A cet égard, il me semble que les collectivités locales « employeurs » doivent donner l'exemple, comme certaines s'y sont déjà engagées.

Enfin, s'agissant des entreprises, je pense que le renforcement de l'effectivité de la sanction pour les entreprises de plus de cinquante salariés doit être concilié avec un accompagnement ciblé des petites et moyennes entreprises (PME) qui n'ont pas les mêmes moyens ni les mêmes outils que les premières.

Nous avons donc sélectionné quinze grandes entreprises dont les pratiques sont exemplaires en matière d'égalité professionnelle et prévu de passer avec elles des conventions par lesquelles elles s'engagent à mener un travail spécifique avec les PME qui travaillent en amont et en aval de leur activité et qui consistera, notamment, à fournir des outils et des méthodes permettant d'atteindre l'égalité professionnelle. Nous constatons en effet que les petites entreprises manquent de temps pour établir une stratégie efficace de rattrapage des inégalités qui perdure dans leurs organisations. La mobilisation des entreprises exemplaires doit les aider à faire des choix et établir des priorités.

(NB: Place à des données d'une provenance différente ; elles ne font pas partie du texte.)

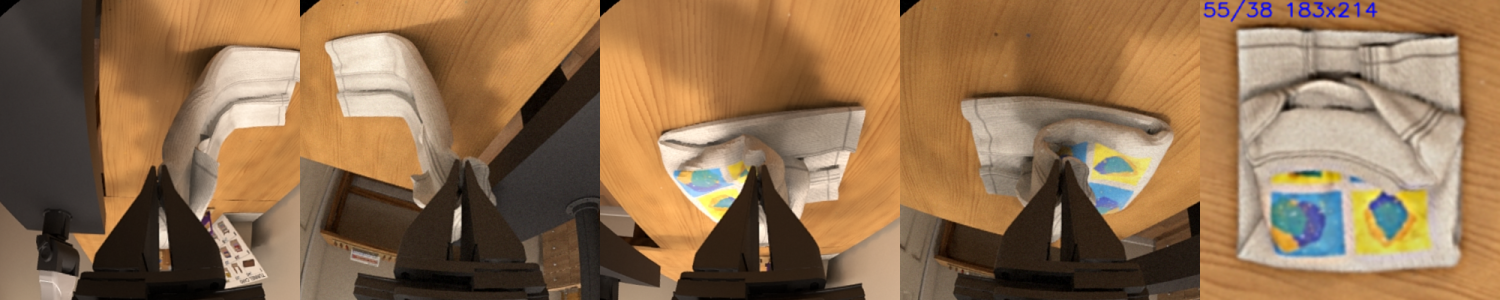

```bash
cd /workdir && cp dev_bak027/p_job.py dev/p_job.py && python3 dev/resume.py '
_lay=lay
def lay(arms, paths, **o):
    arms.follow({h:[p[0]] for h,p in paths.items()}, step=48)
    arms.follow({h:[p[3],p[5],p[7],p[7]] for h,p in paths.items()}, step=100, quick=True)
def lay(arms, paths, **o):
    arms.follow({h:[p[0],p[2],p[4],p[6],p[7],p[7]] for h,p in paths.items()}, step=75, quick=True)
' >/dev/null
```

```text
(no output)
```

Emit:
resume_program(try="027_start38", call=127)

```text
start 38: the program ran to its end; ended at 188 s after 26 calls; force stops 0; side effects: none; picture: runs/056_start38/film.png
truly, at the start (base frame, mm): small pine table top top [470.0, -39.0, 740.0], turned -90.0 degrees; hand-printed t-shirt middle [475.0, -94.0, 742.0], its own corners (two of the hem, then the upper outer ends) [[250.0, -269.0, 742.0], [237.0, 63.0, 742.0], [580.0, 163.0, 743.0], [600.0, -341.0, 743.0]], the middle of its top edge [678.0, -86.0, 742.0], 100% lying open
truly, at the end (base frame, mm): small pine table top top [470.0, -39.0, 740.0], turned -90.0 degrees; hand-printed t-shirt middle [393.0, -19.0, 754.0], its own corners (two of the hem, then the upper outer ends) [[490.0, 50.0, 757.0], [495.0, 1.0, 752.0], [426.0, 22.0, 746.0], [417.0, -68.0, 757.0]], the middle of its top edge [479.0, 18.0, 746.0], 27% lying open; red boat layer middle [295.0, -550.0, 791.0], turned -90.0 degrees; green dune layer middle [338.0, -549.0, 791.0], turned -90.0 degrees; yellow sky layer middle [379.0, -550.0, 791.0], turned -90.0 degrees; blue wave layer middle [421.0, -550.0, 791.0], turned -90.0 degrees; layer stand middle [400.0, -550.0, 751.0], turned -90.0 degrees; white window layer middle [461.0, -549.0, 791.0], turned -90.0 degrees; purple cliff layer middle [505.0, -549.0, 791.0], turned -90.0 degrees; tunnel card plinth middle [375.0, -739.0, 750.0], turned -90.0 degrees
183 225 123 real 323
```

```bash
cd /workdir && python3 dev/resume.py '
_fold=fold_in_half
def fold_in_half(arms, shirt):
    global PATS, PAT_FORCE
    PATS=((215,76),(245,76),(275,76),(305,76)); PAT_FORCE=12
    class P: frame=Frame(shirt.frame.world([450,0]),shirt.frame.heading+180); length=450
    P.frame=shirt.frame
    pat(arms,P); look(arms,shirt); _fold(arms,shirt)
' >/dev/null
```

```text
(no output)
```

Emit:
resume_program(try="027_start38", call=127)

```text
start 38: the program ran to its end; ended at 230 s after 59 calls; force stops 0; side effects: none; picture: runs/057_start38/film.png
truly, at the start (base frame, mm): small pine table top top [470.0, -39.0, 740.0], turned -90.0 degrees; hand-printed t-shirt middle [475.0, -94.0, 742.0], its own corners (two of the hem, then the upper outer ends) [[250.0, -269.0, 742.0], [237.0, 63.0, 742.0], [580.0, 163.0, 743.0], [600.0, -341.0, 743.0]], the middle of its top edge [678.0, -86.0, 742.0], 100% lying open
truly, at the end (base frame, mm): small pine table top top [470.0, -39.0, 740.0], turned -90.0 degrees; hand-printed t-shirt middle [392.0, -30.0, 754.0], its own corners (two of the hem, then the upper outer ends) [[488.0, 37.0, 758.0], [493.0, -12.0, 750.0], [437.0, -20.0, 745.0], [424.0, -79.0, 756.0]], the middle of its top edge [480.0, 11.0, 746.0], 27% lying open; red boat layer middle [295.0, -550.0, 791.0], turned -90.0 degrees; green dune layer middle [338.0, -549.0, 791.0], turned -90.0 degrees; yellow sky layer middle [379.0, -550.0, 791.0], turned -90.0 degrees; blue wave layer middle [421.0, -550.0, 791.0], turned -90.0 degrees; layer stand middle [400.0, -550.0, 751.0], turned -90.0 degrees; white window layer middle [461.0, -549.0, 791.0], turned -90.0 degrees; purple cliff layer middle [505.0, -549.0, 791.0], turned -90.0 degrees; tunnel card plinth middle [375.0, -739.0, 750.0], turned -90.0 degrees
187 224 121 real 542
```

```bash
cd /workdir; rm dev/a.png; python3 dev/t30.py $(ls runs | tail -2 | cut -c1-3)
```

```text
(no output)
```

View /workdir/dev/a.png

J'en viens maintenant à la question des violences. Je suis très sensible à la décision de la Cour d'assises du Val-de-Marne, mais je ne commenterai pas une décision de justice. Peut-être cette décision aura-t-elle au moins une vertu, celle d'éveiller les consciences. On sait qu'aujourd'hui moins d'une femme sur dix, victime d'un viol, dépose plainte et encore ces chiffres sont-ils sous-estimés ! J'en déduis qu'il existe aujourd'hui un dysfonctionnement dans l'accompagnement judiciaire des victimes : le dépôt de plainte est souvent vécu comme une nouvelle violence et la longueur des procédures est effarante : sept ans pour instruire et juger cette affaire !

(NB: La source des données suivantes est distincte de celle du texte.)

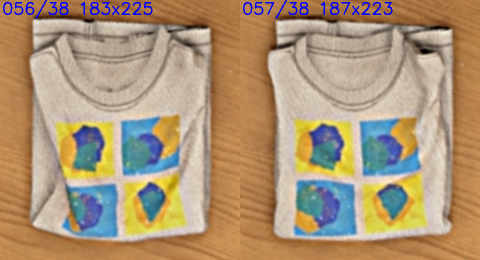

D'ores et déjà ce procès a suscité une réponse de l'État puisque la chancellerie a décidé de multiplier les bureaux d'aide aux victimes sur le territoire. En effet, il est choquant qu'il ait fallu six ans aux victimes pour déposer plainte, comme si personne n'avait été en mesure d'écouter leur souffrance et de les accompagner à ce moment crucial. A cet égard, le soutien aux associations est essentiel. Celles-ci remplissent des missions de quasi service public pour des coûts moindres que si ces missions étaient effectuées par les services de l'État car elles s'appuient largement sur l'investissement de bénévoles. J'estime donc que nous devons leur donner les moyens de poursuivre ces actions indispensables aux femmes.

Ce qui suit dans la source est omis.